「バシッ」
先輩のサーブがきれいに決まった。「あと1点で25点」と勝利を祈った。ピンクがカットした次の瞬間に勝敗が決まった。ピンクのミスで、水色に1点が入ったのだ。水色が勝ったのだ。
球技大会の競技の希望用紙に、第一希望としてドッジボールに印をつけた。でも人数制限のためバレーになったのだ。それから私のバレーに熱中する毎日が始まった。
練習の初日、パスの練習をしてまず驚いたことがあった。それは、ボールが硬いということだ。硬すぎてびっくりした。以前の学校で体育の授業時に一度バレーを行った。そのときのボールはもっとやわらかかったはずなのに……。痛くてまともにパスの練習ができなかった。その翌日、ボールを打った腕はあざだらけだった。
次の日もそして次の日も練習は続いた。痛くてまともにバレーができない日もあった。でも練習は楽しくて、嫌と思った日は一日もなかった。一番苦戦したのはサーブの練習だ。練習では入ったとしても、練習試合になると大抵入ることはない。失敗するととっても落ち込んだ。出来ない自分が嫌になることもあった。そんな辛い時に、優しく声をかけてくれたのは先輩方だった。いつもにこやかに、そして丁寧にバレーについて教えてくれた。私はそんな素敵な先輩方が大好きだった。

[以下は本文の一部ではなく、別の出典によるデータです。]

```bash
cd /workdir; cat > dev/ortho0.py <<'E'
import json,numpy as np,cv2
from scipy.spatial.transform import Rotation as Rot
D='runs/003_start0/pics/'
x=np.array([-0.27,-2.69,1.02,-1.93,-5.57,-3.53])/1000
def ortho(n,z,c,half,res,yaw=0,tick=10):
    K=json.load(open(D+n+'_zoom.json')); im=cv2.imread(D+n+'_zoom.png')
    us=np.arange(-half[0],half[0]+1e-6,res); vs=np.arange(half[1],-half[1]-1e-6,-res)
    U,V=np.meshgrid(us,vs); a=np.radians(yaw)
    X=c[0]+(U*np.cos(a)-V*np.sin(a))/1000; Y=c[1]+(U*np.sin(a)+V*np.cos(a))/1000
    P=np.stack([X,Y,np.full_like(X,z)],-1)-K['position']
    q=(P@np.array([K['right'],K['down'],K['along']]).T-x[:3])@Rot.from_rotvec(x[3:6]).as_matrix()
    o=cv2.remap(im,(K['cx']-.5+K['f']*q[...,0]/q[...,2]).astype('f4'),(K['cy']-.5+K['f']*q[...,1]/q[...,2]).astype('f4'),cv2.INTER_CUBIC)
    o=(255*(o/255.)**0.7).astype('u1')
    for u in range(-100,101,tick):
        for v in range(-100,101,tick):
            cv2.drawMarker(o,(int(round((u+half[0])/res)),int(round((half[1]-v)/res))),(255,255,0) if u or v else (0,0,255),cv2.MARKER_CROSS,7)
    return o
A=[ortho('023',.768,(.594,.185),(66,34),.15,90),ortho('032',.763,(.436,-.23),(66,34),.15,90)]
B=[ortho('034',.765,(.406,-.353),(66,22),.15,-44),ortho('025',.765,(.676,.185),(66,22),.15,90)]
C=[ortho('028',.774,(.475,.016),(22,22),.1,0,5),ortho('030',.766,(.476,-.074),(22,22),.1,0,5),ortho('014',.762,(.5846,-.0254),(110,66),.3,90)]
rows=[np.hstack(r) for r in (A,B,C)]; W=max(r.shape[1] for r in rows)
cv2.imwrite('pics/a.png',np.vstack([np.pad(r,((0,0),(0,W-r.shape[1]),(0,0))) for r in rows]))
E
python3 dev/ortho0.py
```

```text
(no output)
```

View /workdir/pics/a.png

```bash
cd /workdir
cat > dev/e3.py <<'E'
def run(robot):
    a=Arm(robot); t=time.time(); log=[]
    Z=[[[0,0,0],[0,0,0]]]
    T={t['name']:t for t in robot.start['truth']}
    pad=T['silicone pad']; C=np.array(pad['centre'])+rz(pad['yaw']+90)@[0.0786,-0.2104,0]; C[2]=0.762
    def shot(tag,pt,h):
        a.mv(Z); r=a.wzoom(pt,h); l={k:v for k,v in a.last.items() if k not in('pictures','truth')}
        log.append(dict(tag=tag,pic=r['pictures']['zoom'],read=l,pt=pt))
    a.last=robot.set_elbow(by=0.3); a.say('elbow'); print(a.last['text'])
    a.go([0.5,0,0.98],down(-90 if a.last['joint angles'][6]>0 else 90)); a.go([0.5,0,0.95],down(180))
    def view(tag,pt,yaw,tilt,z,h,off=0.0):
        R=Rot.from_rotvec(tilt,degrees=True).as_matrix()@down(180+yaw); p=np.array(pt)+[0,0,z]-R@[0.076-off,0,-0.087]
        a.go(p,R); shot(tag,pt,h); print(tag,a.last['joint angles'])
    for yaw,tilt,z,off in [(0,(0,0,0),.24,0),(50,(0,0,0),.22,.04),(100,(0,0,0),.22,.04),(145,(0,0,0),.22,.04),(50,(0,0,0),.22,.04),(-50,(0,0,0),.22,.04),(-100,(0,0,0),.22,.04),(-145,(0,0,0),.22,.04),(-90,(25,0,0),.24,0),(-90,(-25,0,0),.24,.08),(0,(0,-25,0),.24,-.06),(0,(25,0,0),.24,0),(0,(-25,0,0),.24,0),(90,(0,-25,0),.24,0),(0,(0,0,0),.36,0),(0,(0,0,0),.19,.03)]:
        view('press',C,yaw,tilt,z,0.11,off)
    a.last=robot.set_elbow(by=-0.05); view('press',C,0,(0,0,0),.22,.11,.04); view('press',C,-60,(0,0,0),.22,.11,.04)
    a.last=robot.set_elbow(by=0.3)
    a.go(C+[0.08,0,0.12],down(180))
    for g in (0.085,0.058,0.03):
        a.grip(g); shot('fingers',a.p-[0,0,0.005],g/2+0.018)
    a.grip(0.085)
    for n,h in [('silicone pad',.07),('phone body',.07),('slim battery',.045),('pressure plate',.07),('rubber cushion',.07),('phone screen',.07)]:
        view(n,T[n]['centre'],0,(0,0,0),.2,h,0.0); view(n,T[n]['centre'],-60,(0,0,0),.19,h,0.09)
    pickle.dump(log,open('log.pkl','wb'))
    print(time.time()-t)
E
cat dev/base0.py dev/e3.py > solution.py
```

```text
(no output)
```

そして迎えた球技大会本番。午前の全体競技が終わり、いよいよバレーの試合が始まった。私たち水色は緊張していたのか、今までできた良いプレーができずにいた。笑顔もなかった。最後まで頑張ったが、二セットとも負けてしまった。試合中、悔しくて涙が滲んだ時もあった。落ち込む私たちに、
「大丈夫、午後があるから!」
そう高校三年生の先輩の一人が言って下さった。その声を聞いて、「そうだ!今は落ち込んでいる場合じゃないんだ。」と気持ちを改めることができた。
いよいよ午後の試合時間がやってきた。体もウォーミングアップで暖まったし、テンションも午前のどんよりとした雰囲気を覆すくらい、高まっていた。みんな燃えていた。一セット目、見事に勝利。続いて二セット目はかなり苦戦した試合だった。あと一点で水色の勝利になるとき、水色団長の丸山先輩が、
「楽しんで、そして落ち着いてね!」
と応援して下さった。最後の瞬間は、本当に楽しむことができた。点が入った時、水色全員で泣きながら喜んだ。バレーを球技大会でできて良かったと心から思うことができた。また、これからバレー部に入り、好きになったバレーを頑張ろうと心に決めた。そして、来年の球技大会では憧れの先輩のように輝きたい。